I’m moving away from my mouse all the time. On the one hand, it’s so much faster to keep my fingers in the same place, and on the other, it’s easier to automate keystrokes than mouse motions & clicks. I especially don’t like mousing through menus, so I’m always on the lookout for keyboard shortcuts. Here are two tools that help me stay away from the mouse.


SlickRun is an application launcher: a special keystroke brings up a small pseudo-command-line window, you type in a command, and it launches the associated application. By default, it uses a tiny window, but I made mine use an 18pt font, right in the middle of the screen — it’s my main focus when I use it, and it disappears right after. When it first pops up, I have it display the date & time.

You can type in URLs, and it launches them in the default browser. It includes the Ctrl+Enter shortcut, so “google” + Ctrl+Enter launches “”, just like in Firefox and IE. You can type in file paths, and it helps you with tab completion.

You define “magic words”, short names for applications, so “mail” launches Outlook, “ffox” for Firefox, etc. But long, descriptive magic words are no problem, because it auto-completes them for you.
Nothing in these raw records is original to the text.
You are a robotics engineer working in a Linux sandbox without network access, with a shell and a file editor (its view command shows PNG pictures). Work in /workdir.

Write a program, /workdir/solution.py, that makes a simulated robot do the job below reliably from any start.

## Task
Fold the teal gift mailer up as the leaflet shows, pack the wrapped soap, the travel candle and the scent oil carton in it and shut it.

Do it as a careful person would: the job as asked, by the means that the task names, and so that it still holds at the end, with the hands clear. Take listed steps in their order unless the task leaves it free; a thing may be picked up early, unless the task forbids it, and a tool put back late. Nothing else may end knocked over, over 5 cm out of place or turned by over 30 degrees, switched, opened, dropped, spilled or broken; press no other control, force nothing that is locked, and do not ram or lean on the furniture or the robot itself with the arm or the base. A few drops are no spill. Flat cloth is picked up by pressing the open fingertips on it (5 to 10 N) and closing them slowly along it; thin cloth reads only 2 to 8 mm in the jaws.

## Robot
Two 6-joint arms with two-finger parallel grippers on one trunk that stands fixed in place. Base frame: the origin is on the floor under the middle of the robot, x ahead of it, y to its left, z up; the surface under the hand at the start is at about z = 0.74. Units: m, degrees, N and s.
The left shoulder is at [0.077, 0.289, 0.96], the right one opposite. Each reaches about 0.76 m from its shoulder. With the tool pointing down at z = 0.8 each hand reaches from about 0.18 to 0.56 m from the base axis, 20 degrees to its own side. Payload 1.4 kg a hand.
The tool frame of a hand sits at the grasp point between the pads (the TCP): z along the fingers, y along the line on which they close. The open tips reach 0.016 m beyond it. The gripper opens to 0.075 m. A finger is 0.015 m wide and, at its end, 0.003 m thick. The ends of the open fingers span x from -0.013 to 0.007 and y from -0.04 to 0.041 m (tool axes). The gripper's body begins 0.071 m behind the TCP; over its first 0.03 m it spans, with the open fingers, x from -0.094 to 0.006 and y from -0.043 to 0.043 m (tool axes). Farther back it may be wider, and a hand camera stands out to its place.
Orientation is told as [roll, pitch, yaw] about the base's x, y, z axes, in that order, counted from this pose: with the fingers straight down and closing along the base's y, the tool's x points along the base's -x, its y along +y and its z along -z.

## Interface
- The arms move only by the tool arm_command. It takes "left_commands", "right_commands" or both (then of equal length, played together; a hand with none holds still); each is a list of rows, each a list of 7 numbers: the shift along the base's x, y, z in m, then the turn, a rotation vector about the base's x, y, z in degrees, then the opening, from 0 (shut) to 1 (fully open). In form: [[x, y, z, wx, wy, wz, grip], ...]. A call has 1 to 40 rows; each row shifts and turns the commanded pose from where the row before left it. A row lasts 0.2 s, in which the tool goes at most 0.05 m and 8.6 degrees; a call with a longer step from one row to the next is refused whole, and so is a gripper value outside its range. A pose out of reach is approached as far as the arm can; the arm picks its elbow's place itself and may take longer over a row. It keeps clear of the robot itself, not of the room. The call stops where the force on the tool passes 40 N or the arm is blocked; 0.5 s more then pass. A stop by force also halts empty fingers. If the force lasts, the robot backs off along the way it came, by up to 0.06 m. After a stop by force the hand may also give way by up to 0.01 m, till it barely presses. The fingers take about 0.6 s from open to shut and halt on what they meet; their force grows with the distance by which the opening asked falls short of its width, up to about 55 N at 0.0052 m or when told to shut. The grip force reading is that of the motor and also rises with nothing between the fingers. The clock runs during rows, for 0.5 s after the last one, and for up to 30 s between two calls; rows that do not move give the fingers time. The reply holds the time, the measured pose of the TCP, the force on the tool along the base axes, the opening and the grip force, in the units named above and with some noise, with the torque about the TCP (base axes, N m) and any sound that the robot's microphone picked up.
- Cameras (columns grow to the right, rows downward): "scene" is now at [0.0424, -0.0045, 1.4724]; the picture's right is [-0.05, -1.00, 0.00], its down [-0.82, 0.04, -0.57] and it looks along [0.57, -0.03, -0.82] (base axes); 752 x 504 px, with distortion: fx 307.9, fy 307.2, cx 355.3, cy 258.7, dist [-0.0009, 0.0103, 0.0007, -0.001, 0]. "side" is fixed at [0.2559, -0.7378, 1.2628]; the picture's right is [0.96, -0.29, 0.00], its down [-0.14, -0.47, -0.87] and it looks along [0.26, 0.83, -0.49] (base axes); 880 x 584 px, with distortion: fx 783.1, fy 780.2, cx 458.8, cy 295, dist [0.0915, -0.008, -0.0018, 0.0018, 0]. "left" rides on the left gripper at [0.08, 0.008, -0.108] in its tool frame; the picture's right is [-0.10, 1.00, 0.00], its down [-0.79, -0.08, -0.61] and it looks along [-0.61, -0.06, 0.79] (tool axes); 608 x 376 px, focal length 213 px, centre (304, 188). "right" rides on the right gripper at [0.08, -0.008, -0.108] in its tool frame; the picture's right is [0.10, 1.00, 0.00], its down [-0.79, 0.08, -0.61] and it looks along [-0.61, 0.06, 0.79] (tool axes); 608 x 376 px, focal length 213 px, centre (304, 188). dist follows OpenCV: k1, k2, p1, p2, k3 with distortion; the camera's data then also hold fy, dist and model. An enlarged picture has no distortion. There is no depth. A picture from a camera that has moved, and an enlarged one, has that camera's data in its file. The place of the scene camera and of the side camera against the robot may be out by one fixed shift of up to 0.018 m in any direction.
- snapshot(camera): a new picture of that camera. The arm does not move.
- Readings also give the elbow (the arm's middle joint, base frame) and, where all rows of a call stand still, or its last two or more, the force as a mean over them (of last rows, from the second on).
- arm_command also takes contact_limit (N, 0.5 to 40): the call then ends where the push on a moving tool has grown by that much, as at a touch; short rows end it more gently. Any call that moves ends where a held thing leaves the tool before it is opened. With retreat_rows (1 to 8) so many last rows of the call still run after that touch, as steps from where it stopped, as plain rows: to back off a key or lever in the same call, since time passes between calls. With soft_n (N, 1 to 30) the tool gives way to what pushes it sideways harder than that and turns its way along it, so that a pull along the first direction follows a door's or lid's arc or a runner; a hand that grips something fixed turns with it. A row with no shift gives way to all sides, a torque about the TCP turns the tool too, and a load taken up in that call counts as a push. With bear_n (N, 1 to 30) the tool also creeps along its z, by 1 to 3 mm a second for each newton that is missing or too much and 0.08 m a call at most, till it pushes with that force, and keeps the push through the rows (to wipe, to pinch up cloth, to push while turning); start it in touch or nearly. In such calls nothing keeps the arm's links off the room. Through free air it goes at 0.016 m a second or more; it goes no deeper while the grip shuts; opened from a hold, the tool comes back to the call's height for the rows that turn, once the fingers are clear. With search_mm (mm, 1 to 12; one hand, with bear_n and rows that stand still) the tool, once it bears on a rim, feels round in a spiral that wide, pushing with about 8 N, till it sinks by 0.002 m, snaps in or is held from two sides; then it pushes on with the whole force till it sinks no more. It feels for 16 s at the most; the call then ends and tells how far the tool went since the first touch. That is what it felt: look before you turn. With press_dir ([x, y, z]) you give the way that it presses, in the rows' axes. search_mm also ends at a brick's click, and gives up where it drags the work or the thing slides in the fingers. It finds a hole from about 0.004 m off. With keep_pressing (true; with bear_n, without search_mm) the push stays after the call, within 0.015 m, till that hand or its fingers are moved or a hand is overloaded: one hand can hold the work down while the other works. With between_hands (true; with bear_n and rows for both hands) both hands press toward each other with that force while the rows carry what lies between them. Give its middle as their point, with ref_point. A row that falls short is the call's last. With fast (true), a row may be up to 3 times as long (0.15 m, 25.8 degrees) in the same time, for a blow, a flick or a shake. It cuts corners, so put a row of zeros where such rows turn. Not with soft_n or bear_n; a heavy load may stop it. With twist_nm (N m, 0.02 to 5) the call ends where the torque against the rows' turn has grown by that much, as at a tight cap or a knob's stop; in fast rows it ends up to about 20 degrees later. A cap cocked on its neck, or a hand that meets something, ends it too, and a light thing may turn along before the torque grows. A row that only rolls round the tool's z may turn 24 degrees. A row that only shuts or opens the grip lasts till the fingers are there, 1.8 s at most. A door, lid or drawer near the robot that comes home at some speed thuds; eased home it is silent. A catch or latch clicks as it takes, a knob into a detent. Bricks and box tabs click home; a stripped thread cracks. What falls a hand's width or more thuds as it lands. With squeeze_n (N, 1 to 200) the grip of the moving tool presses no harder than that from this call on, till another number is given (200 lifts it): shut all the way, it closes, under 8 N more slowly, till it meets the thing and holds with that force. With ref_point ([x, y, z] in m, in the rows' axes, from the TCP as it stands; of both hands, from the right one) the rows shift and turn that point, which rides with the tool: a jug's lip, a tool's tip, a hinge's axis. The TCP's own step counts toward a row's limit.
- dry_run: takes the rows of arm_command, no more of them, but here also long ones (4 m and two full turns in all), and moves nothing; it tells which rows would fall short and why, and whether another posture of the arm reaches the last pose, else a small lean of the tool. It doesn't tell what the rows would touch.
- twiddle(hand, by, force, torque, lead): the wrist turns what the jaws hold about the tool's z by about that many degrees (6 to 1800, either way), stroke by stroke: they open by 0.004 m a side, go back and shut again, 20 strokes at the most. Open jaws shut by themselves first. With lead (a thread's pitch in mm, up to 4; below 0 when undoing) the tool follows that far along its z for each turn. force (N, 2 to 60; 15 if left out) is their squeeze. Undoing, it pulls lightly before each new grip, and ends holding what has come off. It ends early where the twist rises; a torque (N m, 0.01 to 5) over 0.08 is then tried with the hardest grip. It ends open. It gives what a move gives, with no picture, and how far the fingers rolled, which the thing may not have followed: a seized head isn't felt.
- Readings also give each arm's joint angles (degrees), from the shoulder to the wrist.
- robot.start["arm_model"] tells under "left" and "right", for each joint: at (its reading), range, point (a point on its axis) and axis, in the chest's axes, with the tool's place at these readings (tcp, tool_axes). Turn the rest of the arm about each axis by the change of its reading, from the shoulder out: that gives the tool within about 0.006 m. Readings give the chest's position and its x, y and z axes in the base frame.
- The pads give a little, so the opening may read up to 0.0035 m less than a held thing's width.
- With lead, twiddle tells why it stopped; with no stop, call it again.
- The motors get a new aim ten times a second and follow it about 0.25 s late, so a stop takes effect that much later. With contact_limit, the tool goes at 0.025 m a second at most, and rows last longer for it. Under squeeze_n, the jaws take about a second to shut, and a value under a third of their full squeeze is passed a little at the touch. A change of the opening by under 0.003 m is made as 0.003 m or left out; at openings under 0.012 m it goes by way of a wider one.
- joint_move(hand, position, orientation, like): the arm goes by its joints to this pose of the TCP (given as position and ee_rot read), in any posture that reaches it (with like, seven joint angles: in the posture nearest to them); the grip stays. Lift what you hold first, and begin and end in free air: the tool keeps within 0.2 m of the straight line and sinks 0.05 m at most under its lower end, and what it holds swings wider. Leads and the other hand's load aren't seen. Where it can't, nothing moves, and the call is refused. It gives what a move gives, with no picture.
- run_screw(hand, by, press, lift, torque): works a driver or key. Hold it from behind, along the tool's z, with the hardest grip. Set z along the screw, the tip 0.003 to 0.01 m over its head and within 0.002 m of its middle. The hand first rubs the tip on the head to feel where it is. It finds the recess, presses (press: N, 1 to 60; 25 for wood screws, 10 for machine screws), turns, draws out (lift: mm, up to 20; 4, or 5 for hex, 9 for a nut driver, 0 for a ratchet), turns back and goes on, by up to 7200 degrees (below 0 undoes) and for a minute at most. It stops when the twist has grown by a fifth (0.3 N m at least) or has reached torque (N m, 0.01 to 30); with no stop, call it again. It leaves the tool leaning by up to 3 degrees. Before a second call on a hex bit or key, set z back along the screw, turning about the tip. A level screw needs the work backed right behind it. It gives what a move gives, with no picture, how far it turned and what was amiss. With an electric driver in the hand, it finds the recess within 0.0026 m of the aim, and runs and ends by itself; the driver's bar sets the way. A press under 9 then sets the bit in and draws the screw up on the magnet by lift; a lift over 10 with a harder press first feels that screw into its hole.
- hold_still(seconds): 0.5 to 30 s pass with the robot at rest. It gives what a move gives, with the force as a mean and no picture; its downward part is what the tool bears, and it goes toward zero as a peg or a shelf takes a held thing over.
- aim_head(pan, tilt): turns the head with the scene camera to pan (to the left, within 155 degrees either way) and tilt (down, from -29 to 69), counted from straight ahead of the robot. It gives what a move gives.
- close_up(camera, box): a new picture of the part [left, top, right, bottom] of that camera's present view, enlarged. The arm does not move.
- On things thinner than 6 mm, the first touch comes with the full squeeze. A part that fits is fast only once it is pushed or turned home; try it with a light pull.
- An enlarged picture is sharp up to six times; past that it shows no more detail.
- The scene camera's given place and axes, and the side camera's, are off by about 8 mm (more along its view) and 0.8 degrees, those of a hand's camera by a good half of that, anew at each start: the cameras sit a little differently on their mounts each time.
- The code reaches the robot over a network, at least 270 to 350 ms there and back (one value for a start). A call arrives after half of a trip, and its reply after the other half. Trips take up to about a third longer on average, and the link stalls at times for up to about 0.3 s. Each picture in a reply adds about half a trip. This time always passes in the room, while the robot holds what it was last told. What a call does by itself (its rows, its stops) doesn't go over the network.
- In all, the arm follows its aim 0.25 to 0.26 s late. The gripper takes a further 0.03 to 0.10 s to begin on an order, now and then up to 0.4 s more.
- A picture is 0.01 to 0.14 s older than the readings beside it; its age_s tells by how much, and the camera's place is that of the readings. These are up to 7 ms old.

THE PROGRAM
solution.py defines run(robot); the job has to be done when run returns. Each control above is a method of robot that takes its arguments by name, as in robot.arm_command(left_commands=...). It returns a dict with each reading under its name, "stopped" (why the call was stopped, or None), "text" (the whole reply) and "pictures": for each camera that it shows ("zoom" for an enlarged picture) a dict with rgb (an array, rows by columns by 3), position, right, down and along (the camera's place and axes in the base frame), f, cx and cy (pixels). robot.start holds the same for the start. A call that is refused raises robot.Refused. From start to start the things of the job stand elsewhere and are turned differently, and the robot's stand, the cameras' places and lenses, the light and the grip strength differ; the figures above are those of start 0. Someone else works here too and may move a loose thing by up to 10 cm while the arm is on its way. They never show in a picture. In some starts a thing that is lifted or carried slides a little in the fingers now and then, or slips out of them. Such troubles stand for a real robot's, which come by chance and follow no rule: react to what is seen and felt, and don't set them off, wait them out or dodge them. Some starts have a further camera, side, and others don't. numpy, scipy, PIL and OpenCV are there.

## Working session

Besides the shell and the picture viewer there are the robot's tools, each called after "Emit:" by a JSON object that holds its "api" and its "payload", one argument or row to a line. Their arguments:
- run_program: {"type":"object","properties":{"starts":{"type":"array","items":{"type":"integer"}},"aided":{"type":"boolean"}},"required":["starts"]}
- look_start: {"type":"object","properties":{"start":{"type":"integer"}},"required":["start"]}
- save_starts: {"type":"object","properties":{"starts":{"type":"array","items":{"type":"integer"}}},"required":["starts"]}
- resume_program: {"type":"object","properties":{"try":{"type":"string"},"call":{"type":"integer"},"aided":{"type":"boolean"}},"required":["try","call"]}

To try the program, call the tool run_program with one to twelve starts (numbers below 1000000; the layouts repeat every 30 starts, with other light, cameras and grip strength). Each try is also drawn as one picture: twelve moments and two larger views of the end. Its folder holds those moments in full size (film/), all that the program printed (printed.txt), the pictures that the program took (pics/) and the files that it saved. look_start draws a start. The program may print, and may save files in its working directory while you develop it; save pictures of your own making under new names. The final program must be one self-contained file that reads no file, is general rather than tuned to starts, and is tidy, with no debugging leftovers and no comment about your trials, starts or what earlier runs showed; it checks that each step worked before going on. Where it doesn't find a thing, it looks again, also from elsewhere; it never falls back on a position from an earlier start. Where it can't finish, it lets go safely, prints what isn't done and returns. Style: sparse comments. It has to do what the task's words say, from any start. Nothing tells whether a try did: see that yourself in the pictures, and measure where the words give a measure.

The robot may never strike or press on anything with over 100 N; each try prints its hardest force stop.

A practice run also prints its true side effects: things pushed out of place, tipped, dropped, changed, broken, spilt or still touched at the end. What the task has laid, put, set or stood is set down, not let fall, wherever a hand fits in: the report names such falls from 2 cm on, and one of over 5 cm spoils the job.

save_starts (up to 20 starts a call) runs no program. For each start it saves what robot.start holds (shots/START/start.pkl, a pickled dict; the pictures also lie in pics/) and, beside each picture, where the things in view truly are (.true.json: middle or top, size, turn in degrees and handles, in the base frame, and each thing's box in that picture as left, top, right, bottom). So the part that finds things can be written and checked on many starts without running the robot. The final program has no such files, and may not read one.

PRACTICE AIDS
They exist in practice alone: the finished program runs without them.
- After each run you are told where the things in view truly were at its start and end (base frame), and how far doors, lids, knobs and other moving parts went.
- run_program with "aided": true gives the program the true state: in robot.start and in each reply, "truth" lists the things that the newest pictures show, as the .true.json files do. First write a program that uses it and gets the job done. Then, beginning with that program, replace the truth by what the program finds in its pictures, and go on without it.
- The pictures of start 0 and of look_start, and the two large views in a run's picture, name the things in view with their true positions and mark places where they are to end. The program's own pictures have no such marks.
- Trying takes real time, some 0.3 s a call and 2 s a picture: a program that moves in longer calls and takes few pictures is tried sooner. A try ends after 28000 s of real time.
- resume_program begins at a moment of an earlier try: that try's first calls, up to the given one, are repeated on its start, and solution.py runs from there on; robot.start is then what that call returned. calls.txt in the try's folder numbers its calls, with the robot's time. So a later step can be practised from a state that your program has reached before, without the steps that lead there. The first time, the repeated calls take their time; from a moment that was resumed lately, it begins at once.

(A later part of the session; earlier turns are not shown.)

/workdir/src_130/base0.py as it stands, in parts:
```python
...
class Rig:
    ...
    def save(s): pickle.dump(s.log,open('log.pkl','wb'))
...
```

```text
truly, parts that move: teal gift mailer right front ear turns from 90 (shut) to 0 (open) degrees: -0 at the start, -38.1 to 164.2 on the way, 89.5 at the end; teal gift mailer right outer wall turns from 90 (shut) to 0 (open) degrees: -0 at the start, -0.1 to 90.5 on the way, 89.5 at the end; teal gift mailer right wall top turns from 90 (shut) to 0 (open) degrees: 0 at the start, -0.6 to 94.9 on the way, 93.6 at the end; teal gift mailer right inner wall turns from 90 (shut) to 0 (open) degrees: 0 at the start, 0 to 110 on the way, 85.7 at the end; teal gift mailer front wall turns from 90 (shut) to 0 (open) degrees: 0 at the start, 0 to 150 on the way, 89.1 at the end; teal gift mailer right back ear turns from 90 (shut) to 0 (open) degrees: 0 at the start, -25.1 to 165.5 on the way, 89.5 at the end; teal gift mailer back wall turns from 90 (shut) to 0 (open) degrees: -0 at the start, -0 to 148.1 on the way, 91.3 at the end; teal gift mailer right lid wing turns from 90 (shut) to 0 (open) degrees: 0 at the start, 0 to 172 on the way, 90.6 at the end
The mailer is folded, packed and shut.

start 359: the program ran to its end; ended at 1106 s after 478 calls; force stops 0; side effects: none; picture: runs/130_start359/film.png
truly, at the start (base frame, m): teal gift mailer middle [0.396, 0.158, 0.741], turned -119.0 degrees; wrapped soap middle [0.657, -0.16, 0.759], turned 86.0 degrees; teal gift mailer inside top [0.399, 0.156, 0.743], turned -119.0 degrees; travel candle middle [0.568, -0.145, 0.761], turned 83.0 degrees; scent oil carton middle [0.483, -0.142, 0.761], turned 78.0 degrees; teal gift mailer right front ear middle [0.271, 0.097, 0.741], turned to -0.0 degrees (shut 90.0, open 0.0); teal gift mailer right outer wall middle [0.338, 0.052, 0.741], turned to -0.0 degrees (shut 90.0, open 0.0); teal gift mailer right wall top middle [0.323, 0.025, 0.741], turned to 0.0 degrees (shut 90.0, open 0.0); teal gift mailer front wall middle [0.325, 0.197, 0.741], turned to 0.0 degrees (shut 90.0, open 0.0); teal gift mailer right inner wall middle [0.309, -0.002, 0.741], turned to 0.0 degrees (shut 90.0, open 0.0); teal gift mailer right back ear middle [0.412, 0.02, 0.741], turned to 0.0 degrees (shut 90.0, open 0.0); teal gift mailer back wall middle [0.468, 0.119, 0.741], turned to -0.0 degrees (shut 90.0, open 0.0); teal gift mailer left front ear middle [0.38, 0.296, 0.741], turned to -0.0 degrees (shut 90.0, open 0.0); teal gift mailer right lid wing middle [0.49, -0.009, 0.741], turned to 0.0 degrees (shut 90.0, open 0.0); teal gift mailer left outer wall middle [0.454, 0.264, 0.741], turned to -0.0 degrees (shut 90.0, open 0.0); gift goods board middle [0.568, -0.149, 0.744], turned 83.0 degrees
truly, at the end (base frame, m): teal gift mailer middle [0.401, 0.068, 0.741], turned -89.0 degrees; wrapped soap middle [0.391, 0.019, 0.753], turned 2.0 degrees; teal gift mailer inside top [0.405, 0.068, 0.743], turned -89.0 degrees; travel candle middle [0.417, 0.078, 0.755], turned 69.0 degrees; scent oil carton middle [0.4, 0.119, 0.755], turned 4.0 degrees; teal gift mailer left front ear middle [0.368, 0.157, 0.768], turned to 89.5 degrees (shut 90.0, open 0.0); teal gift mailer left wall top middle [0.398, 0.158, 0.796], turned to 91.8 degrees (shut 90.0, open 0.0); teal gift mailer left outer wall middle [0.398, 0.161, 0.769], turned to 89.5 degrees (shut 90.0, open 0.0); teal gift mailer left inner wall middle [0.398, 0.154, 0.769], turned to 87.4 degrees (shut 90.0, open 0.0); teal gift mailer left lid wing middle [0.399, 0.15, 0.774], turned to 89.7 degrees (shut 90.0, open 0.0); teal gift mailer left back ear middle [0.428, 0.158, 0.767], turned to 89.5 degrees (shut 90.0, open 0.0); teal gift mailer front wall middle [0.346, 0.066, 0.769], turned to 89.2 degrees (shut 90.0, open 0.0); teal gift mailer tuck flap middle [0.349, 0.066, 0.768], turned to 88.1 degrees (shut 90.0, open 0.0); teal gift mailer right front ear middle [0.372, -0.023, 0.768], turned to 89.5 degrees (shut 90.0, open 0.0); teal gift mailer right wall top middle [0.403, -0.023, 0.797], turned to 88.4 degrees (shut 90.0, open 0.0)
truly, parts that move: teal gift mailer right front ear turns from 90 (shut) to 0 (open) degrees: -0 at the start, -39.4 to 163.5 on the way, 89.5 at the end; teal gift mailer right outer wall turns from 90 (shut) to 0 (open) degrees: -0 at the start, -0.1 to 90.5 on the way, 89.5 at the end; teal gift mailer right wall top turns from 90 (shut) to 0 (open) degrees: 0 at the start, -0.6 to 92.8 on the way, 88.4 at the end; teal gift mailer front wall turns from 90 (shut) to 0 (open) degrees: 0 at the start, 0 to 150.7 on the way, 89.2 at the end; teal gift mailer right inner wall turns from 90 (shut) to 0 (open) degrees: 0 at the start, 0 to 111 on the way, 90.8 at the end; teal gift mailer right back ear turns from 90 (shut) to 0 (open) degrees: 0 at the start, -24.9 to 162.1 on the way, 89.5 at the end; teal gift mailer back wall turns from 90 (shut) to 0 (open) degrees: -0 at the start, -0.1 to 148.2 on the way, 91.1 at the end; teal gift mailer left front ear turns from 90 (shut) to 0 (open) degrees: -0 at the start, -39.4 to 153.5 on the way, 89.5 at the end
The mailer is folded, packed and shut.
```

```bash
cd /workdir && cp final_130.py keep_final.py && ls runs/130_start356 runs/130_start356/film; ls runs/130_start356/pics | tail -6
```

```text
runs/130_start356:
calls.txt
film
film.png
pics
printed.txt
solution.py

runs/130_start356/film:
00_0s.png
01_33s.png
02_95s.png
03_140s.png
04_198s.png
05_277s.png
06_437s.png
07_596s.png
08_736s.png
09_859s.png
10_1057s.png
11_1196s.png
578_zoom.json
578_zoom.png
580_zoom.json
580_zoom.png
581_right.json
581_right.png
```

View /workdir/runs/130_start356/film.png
I can launch “editor_programmers_notepad” with only “ed”.

Magic words can take parameters too. Here, the magic word “release” opens explorer to a network share where my team stores release information, each release in its own folder. The magic word uses the release name to create the path, and launches explorer.
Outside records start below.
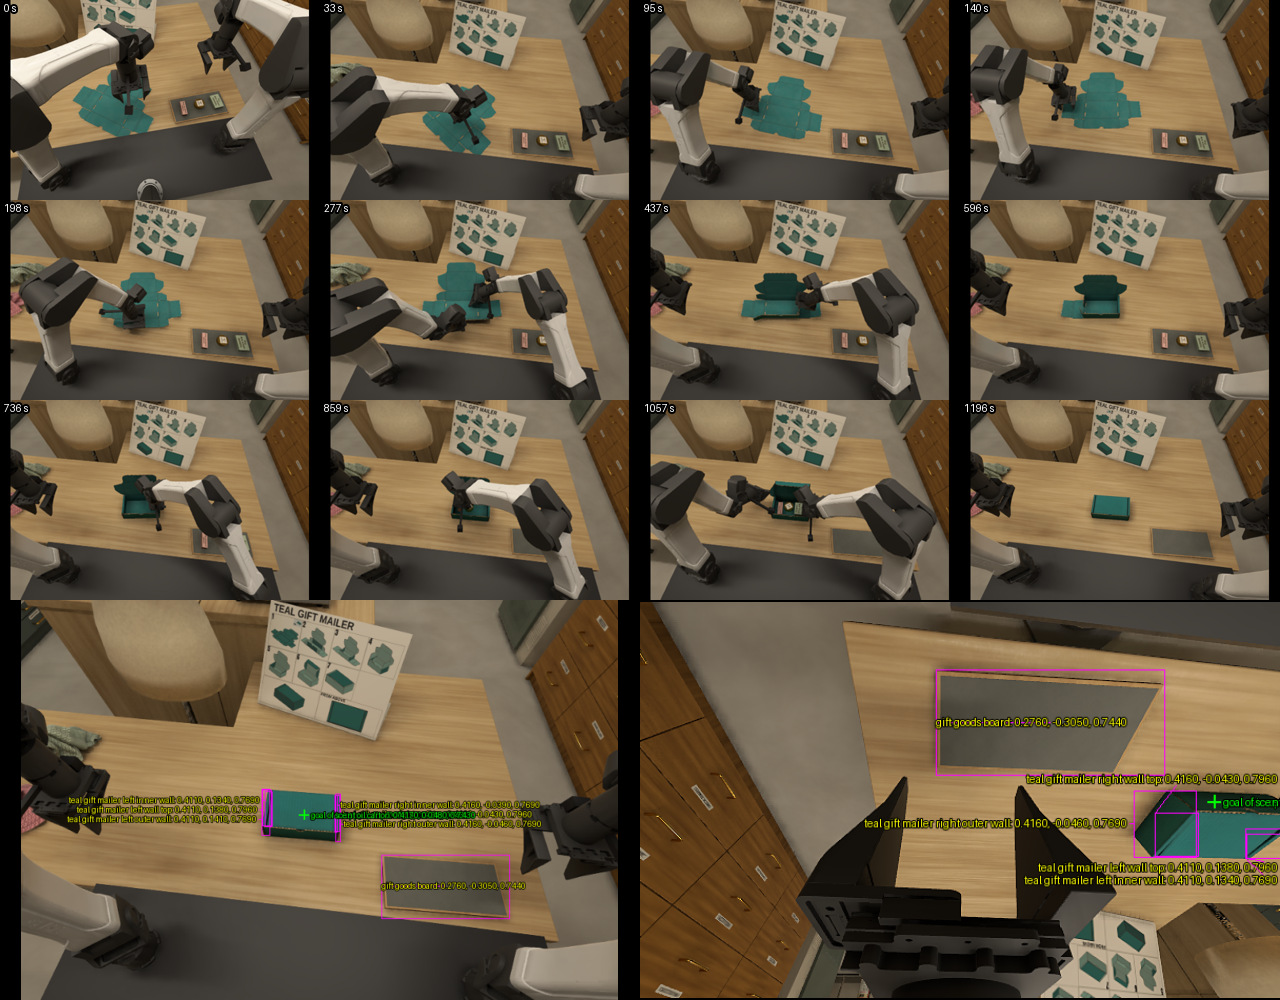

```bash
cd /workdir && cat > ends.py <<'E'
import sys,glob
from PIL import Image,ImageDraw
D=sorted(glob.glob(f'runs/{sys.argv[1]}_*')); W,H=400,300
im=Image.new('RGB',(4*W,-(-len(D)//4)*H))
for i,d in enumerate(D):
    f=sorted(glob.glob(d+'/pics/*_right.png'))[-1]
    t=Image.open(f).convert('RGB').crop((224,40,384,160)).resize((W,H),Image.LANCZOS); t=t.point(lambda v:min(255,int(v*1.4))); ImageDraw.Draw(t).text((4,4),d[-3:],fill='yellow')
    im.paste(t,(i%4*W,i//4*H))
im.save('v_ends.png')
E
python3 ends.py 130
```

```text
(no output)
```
SlickRun can export and import its list of magic words, which is great, because I move between three computers regularly. If you’re curious, you can import my magic words.

SlickRun comes with Jot, which is a pop-up notepad for short-term notes. It’s kind of strange, coupling this with a launcher. I never really use it, but if you have a use for it, it’s there.

I’ve used SlickRun for about a year, and at this point, I don’t think I could live without a launcher. I’m thinking of trying Launchy, which looks very promising.


StExBar is an add-in for Windows Explorer that I found on the wiki for The Productive Programmer. It creates hot-key shortcuts for common actions: Ctrl+Shift+N creates a new folder, Ctrl+M opens a command prompt in the current folder, Ctrl+Shift+C copies the full paths of selected files, Ctrl+Shift+R renames files in the current folder with regular expressions. This is really nice — it shows the current file name on the left, and the new on the right, based on the pattern you typed in. You know exactly how the rename will work before you run it.

It also lets you define custom commands. So far, I have Ctrl+E opening the file for editing in Programmer’s Notepad, Shift+U running svn update on the selected items, and Ctrl+B opening a cygwin bash shell in the current folder.  UPDATE: I just added Ctrl+Shift+D for running a diff.

I just installed StExBar three days ago, so it’s not ingrained into my fingers yet, but I already missed it at home this weekend.  It fills a narrow spot, adding hotkeys to Explorer, but it does it really well.